И поспешил к машине.
Мазин выслушал его внимательно и быстро оделся.
В общежитии Белопольской не оказалось, в театре тоже.
— Давай на водную станцию, — приказал Мазин. — Больше некуда.
9
Выйдя из квартиры Шилохвостова, Лариса Белопольская — а именно ее принял за молодого техника доверчивый пенсионер — впервые ясно поняла, что положение ее безнадежно. Она вошла в кабину лифта, механически сдернула парик, отклеила усы и расправила волосы. Старушка, стоявшая у подъезда с детской коляской, проводила взглядом девушку в джинсах и спортивной куртке, покачав головой: «Ну и одеваются, прости господи, чи парень, чи девка — не поймешь! И о чем только думают?!». Но если бы старушке сказали, о чем думает эта девушка, старуха бы, наверно, не поверила своим ушам.

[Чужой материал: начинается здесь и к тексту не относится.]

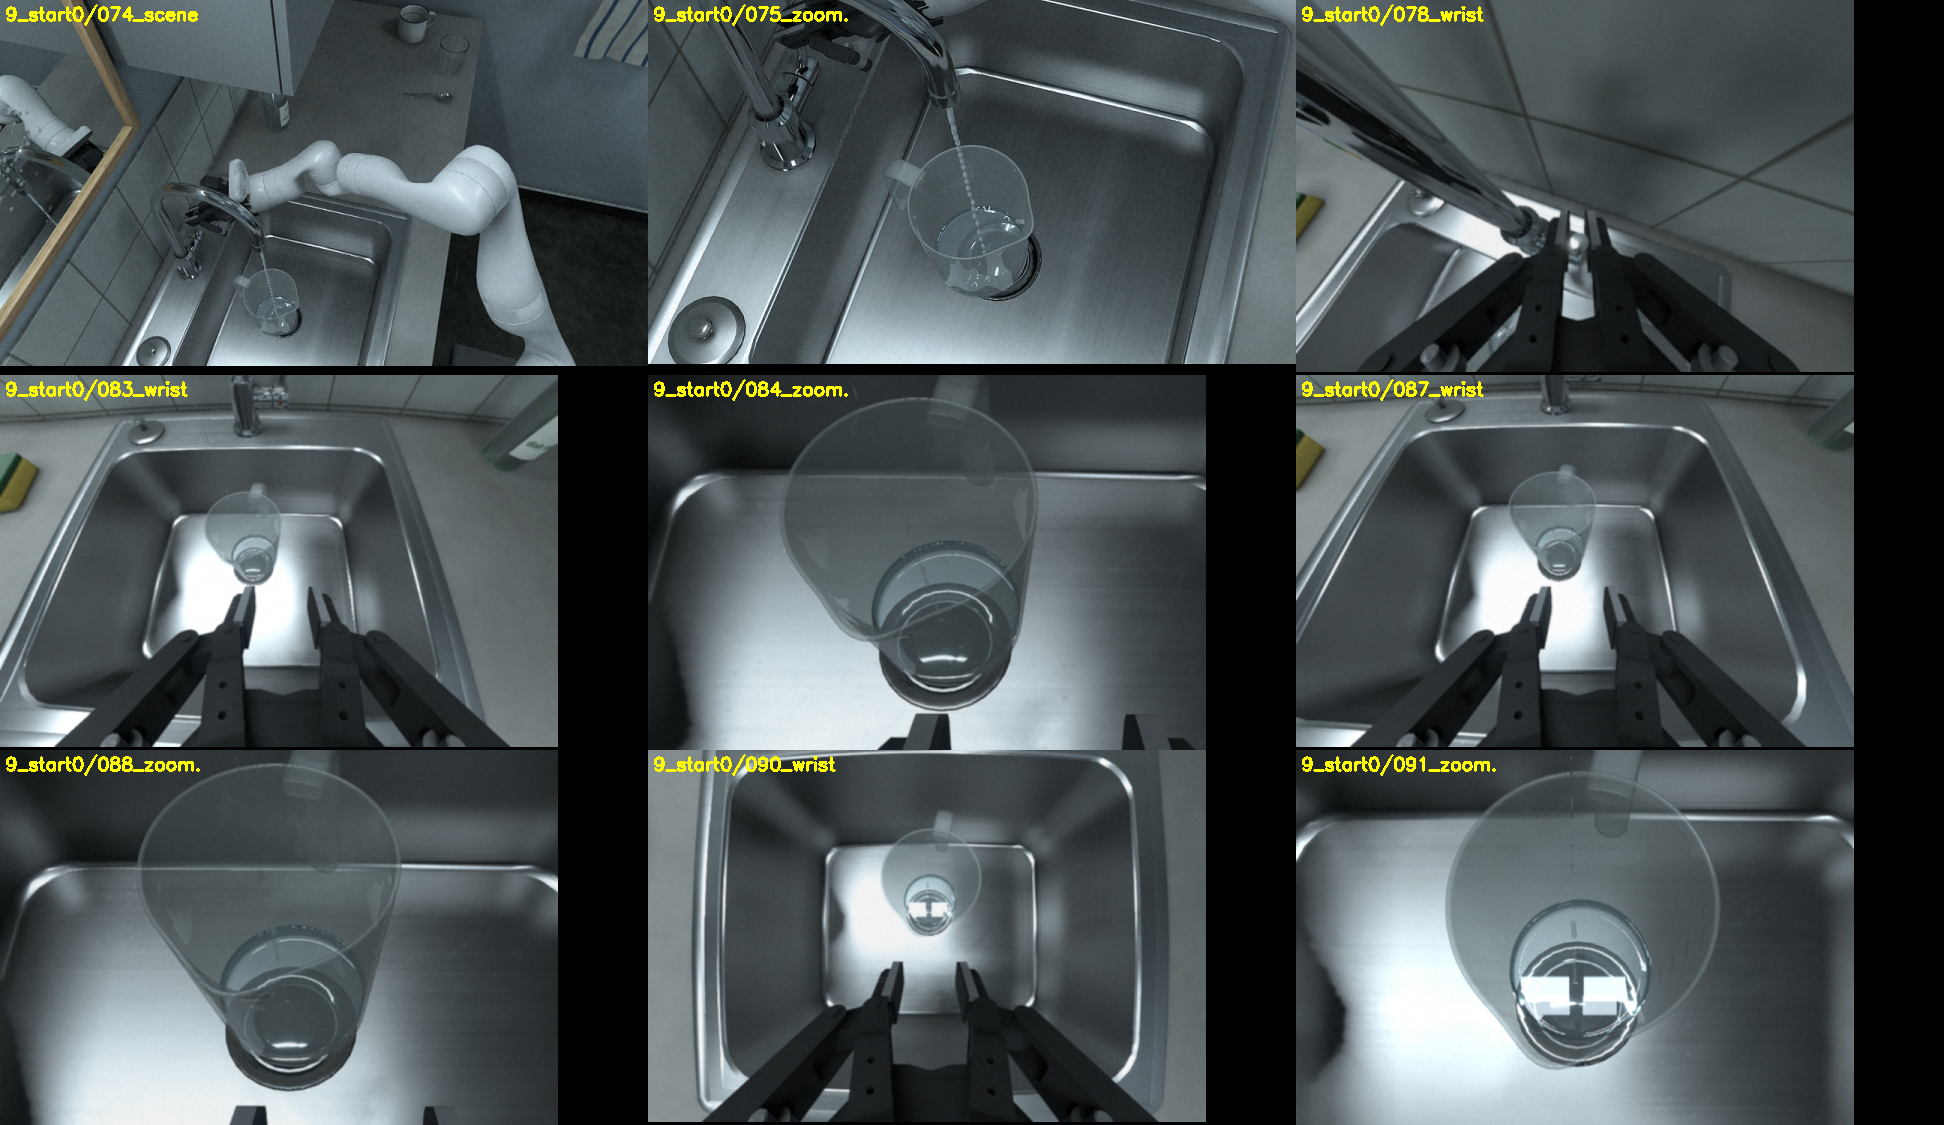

Назвать то, что творилось в голове Ларисы, мыслями было трудно. Это было отчаяние. «Что же мне делать? Спасите меня!» — хотелось ей закричать на всю улицу, но ужас ее положения и заключался именно в том, что крикнуть было нельзя. Мимо нее проходили десятки людей: одни — не обращая внимания, другие — оглядывая с интересом, третьи, как старуха с внучкой, — неодобрительно, но все они были жителями иной планеты, на которой и она когда-то жила, не то вчера, не то миллионы лет назад, — когда, невозможно подсчитать. Навстречу шли обыкновенные люди с обычными целями и устремлениями: купить макароны, приобрести билеты на эстрадный концерт, утаить троячок от жены, Доказать свою правоту начальнику. У кого-то из них были неприятности и несчастья — болезнь, неудавшаяся любовь, кто-то, возможно, потерял близкого человека. Но и они были не такими, как она. Их поддерживали, понимали, им сочувствовали. Она же была одна, хотя она еще казалась свободной и могла свернуть в любой переулок, выпить стакан виноградного соку или зайти на выставку японских акварелей, она была обречена. Игра обернулась трагедией. И безысходный ужас трагедии заключался в том, что Лариса даже не знала, от кого ей спасаться. Два человека страшили ее, но ненавидела она одного. Нет, не Мазина, который пришел неожиданно в то пасмурное утро, когда она, еще не проснувшись толком, нежилась под одеялом. Пришел, и она увидела обыкновенного, с виду совсем не страшного, средних лет мужчину, увидела, но не поняла его взгляда, в который нужно было всмотреться и сообразить, что этот неторопливый и уступчивый человек поймет все, что она сможет выдумать, чтобы обмануть его.